Her reason for attending the March for Life is to voice opposition to the Supreme Court decision and call for it to be overturned. She believes the steps President Donald Trump has taken in the past two years by appointing more pro-life federal judges across the country may eventually lead to a Supreme Court overturning of Roe vs. Wade. 

Tastinger was glad to know that Pres. Trump delivered a video message to the group by satellite this year, and that Vice President Mike Pence actually walked at the front of the march. 

New meaning

Tastinger’s daughter, Anna, 15, attended the march with 27 of her St. Francis youth group friends this year. “I like to support the babies,” she said, when she stopped by her mother’s history classroom during planning period. Anna remembers attending the march since age 5, her mother reminds her she had been attending even before then. 

When the mother of four—two adopted and two by birth– speaks about her annual trip to Washington, she is excited, motivated and full of positive energy. She only slows when she reflects on her son, swiveling in her teacher’s chair to look at his photo on her wall.

“He was a wonderful kid, and I’m just blessed,” Tastinger reflected, noting that the NC Kids and Foster Care Network website currently has about 100 children waiting for adoption. She spent five years with Shane from the day after his eighth birthday until the day he died. Shane was born in Raleigh and adopted from Orange County Foster Care. 

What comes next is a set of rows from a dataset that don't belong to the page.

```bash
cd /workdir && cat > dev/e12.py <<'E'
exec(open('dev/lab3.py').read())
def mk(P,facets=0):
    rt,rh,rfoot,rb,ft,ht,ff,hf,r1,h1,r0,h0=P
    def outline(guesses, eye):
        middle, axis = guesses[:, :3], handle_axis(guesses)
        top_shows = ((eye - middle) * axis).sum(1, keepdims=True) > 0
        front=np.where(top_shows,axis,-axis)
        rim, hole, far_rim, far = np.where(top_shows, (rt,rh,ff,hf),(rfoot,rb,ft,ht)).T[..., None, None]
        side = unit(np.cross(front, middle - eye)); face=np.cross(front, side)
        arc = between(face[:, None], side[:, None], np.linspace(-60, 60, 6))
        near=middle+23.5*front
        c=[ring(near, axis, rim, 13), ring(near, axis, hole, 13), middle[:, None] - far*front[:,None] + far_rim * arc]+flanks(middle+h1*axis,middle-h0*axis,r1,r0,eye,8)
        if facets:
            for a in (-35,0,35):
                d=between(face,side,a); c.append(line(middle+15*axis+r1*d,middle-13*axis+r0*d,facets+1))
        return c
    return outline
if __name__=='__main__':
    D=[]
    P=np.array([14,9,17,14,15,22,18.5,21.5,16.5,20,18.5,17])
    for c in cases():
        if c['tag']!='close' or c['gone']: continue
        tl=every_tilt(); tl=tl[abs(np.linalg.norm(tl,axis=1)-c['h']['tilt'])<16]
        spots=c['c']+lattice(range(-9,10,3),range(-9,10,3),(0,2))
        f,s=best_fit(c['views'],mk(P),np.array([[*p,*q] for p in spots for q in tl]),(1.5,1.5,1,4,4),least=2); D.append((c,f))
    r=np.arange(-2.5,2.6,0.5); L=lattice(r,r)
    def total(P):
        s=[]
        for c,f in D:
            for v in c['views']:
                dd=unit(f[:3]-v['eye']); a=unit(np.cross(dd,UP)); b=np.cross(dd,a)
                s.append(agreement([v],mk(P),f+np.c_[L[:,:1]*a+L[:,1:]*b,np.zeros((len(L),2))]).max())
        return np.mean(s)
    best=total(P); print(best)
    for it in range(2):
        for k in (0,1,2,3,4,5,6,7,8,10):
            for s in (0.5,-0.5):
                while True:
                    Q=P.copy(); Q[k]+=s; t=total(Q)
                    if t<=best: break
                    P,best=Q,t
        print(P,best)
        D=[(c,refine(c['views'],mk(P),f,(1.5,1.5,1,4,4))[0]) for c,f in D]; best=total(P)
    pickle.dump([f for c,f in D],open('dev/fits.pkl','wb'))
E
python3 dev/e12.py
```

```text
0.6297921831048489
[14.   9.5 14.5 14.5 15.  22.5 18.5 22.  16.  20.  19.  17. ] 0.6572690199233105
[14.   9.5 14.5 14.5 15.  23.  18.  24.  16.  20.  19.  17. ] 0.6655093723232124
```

“He was very thankful for his life,” she said. “He knew his situation and he understood his mom’s situation, and he thought it was very probable that he could have been aborted.”

In early January this year, Tastinger said she spoke to Shane’s birth mother, who didn’t know that she was about to attend March for Life.

“His birth mother confided in me,” she said. “She was going to abort him, and she chose life for him.”

Tastinger continued: “God worked it out to where we got him, and I can’t imagine that time without Shane.”